Я старался встать между ним и мамой:

– Мы все-все обыскали уже сто раз. Ты лучше иди, а мы еще поищем…

 Мама опять обратилась к Витюше:

– А в сирени вы смотрели? Или вон там, за кустом?

Витюша не отвечал.

– Пойдемте вон туда, посмотрим.

Мама сделала рукой движение по направлению к Витюше, как будто собиралась взять его за руку:

У меня похолодела спина. Мне было понятно, что нельзя, ни за что нельзя так делать!

Он сжался в большой нервный комок и не двигался с места.

Мама пошла в сторону кустов. Замешкалась.

– Давайте, я сама посмотрю.

Витюша так и стоял столбом, неподвижно, уставившись в землю.

Я не успел ничего сообразить или сказать, а мама уже вернулась к песочнице:

– А может, его собаки унесли?

Витюша пробубнил, не поднимая глаз:

– Это невозмошно. Сдесь нет собак. Только кошки.

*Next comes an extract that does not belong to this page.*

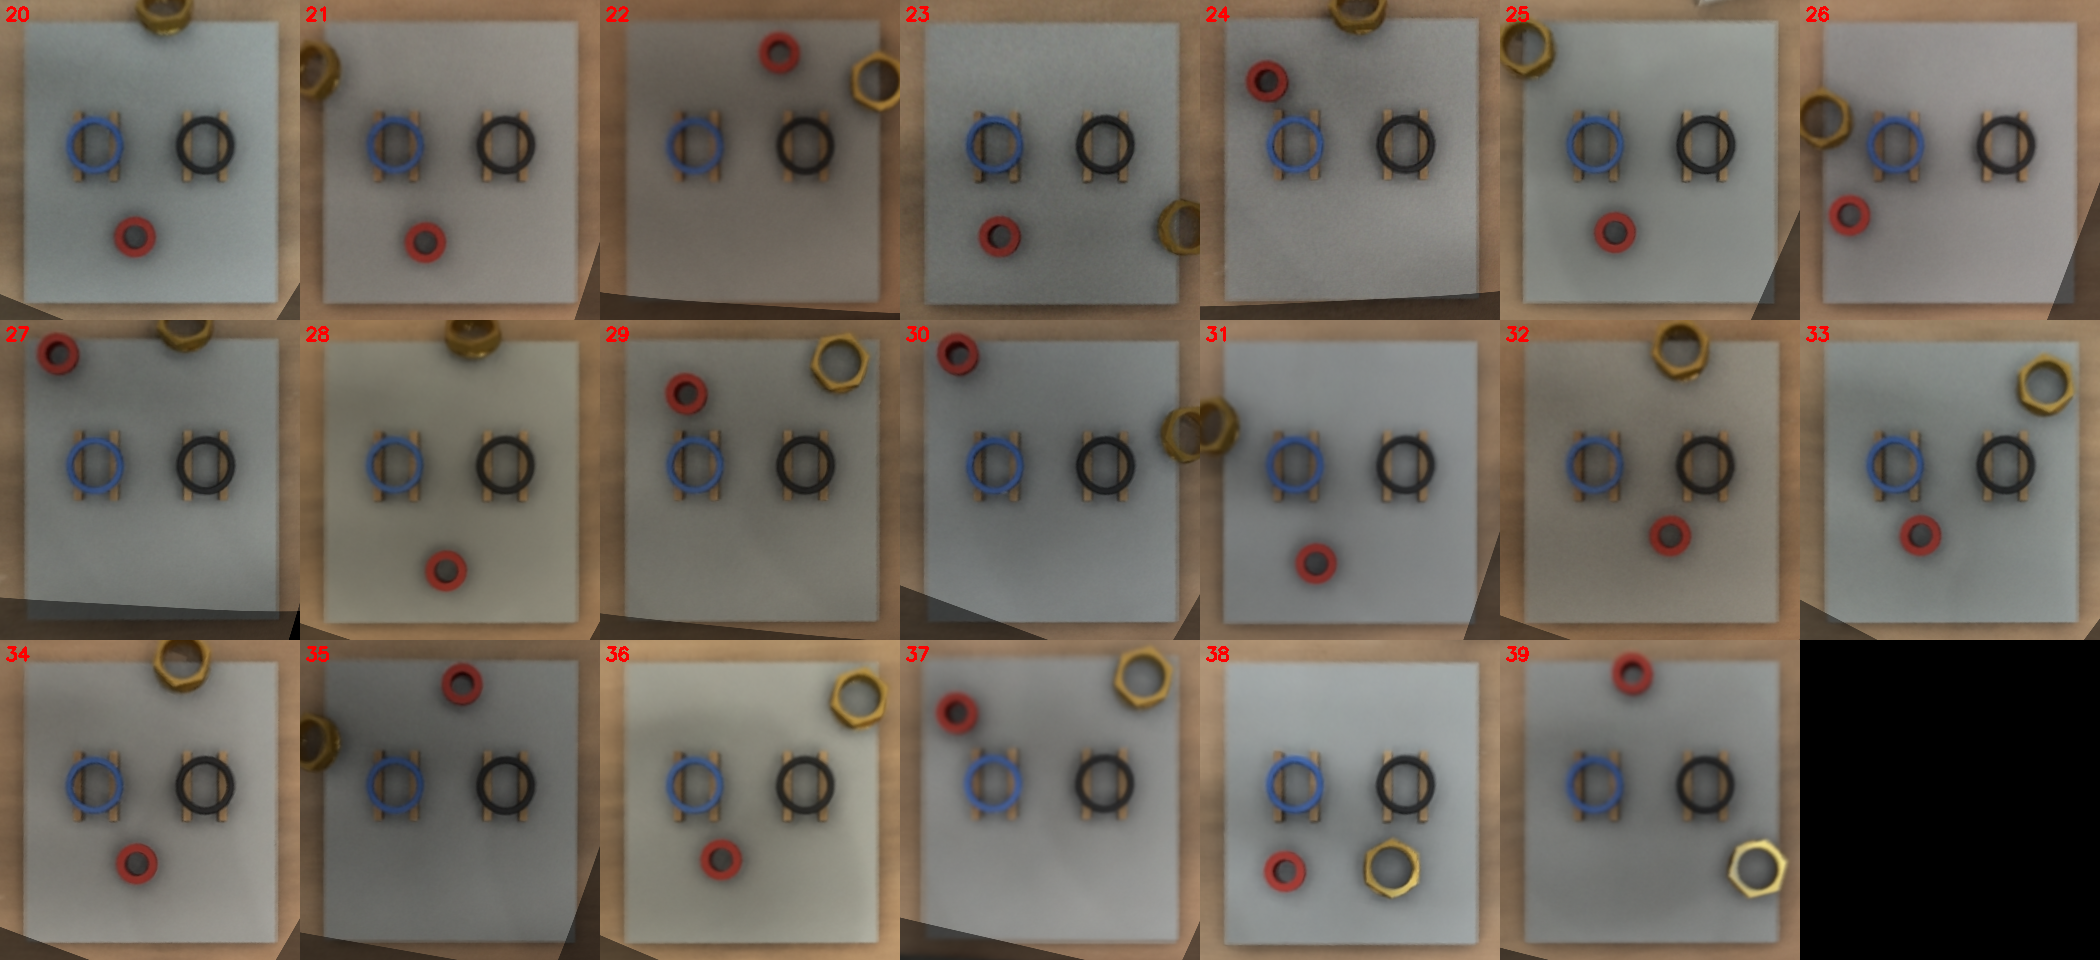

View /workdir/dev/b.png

Мама принялась рассматривать «песочную магистраль». Она явно не собиралась уходить. Она, похоже, решила испортить все наверняка:

– А куда ведет эта дорога?

Витюша проскользнул взглядом к магистрали

– Это трасса. Она идет в другой город.

– А это что?

Витюша посмотрел, куда показывала мама, и снова опустил глаза:

– Больница. И склад. Там«Скорая помощь». Она фсех спасает. Она быстрей фсех.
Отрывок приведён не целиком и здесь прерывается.